Passons sur les cas où une telle médiation est impossible : une prostituée (l'accusée) face à son " client " (la victime?) ou un trafiquant de drogue face à un consommateur, entre autres cas de figure. Le problème fondamental, avec un tel mécanisme, c'est qu'il réduit la médiation au statut de simple interface entre deux personnes devant régler un différend centré sur la question de la réparation du tort dont l'une d'elles a été victime.

Cela ne veut pas dire que la justice réparatrice veuille priver l'État de sa capacité d'édicter la norme; mais en écartant le plus possible l'État (voire en l'excluant complètement) de l'application de cette norme, on tend à enlever à celle-ci son caractère " transcendant ", à l'étioler dans toutes sortes d'accomodements n'ayant pas reçu l'imperium de l'État, par le fait même amputé d'une partie de sa puissance.

Une affaire de symbole

Derrière l'idée de justice réparatrice, on retrouve au fond celles de transparence et d'authenticité, qui imprègnent si fortement l'air du temps présent. Comme s'il suffisait de " se mettre à table ", de parler franchement de ses remords (voire, de ses souffrances) pour que le préjudice subi puisse être sinon réparé, du moins atténué, et éventuellement pardonné.

Il y a là une conception psychologisante de la réalité sociale qui fait l'impasse sur la dimension symbolique - irréductible aux bonnes intentions - qui la fonde.

La justice pénale est d'abord une affaire symbolique. Elle est l'affirmation de l'Interdit sur lequel s'érige le monde. Nous sommes donc ici dans l'ordre du non négociable : aucune technique de gestion - même guidée par un souci d'efficacité ou de compassion - ne saurait réduire la distance entre le monde et la représentation qu'on s'en fait sans briser le miroir dans lequel la société se réfléchit et se donne à elle-même les normes de son action.

Le monde humain est une réalité instituée, fondée sur des images qui en tracent les limites. L'État est au coeur de cette fiction, dont il assure la pérennité afin de maintenir l'ordre social. Quand un crime est commis, quand l'Interdit est transgressé, cette fiction se trouve remise en question; ce n'est pas une multitude de petits fiefs engagés dans des mécanismes de médiation qui peuvent alors rétablir une image commune du monde, prenant pour chacun une valeur d'injonction à respecter.

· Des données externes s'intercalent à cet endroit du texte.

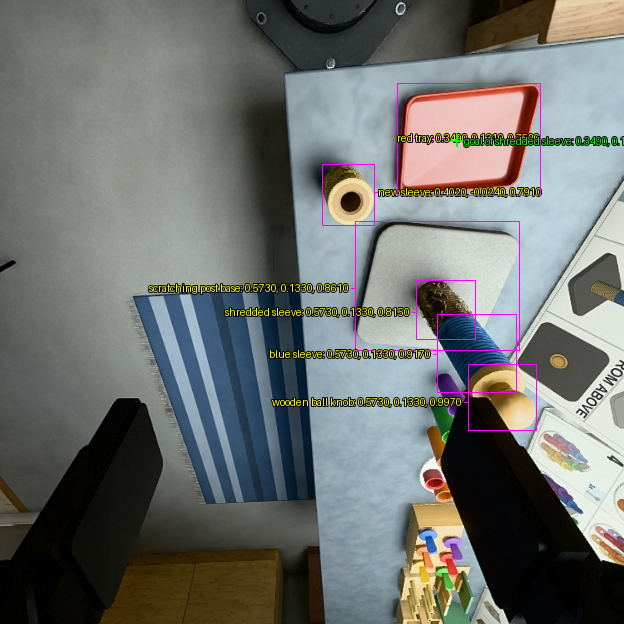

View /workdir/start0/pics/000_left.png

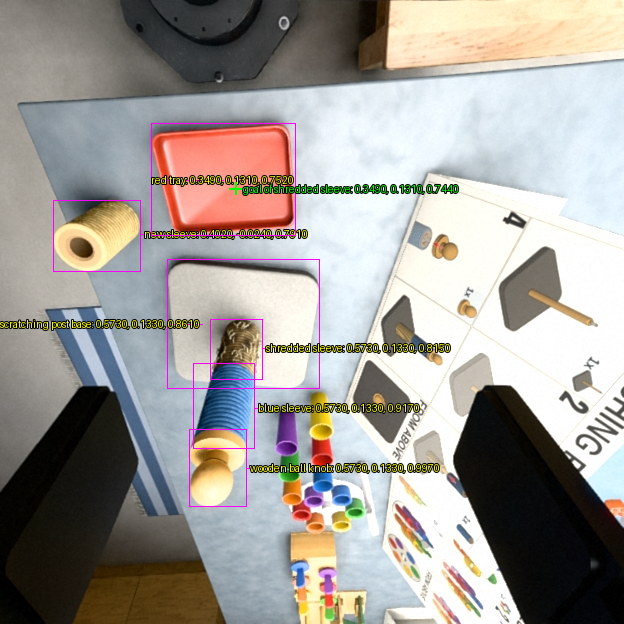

Le support aux victimes est une chose (tout comme la réhabilitation des criminels); l'affirmation étatique de l'Interdit (continuellement réitérée dans la " gestion " de la criminalité) en est une autre. À trop vouloir les mélanger, on risque de faire de la société une victime dont les préjudices subis seraient alors irréparables.

Référence : de Villette, Thérèse et Pichette, Jean, "Peut-on réparer la justice?", Relations, novembre 2000 (664), p. 28-29.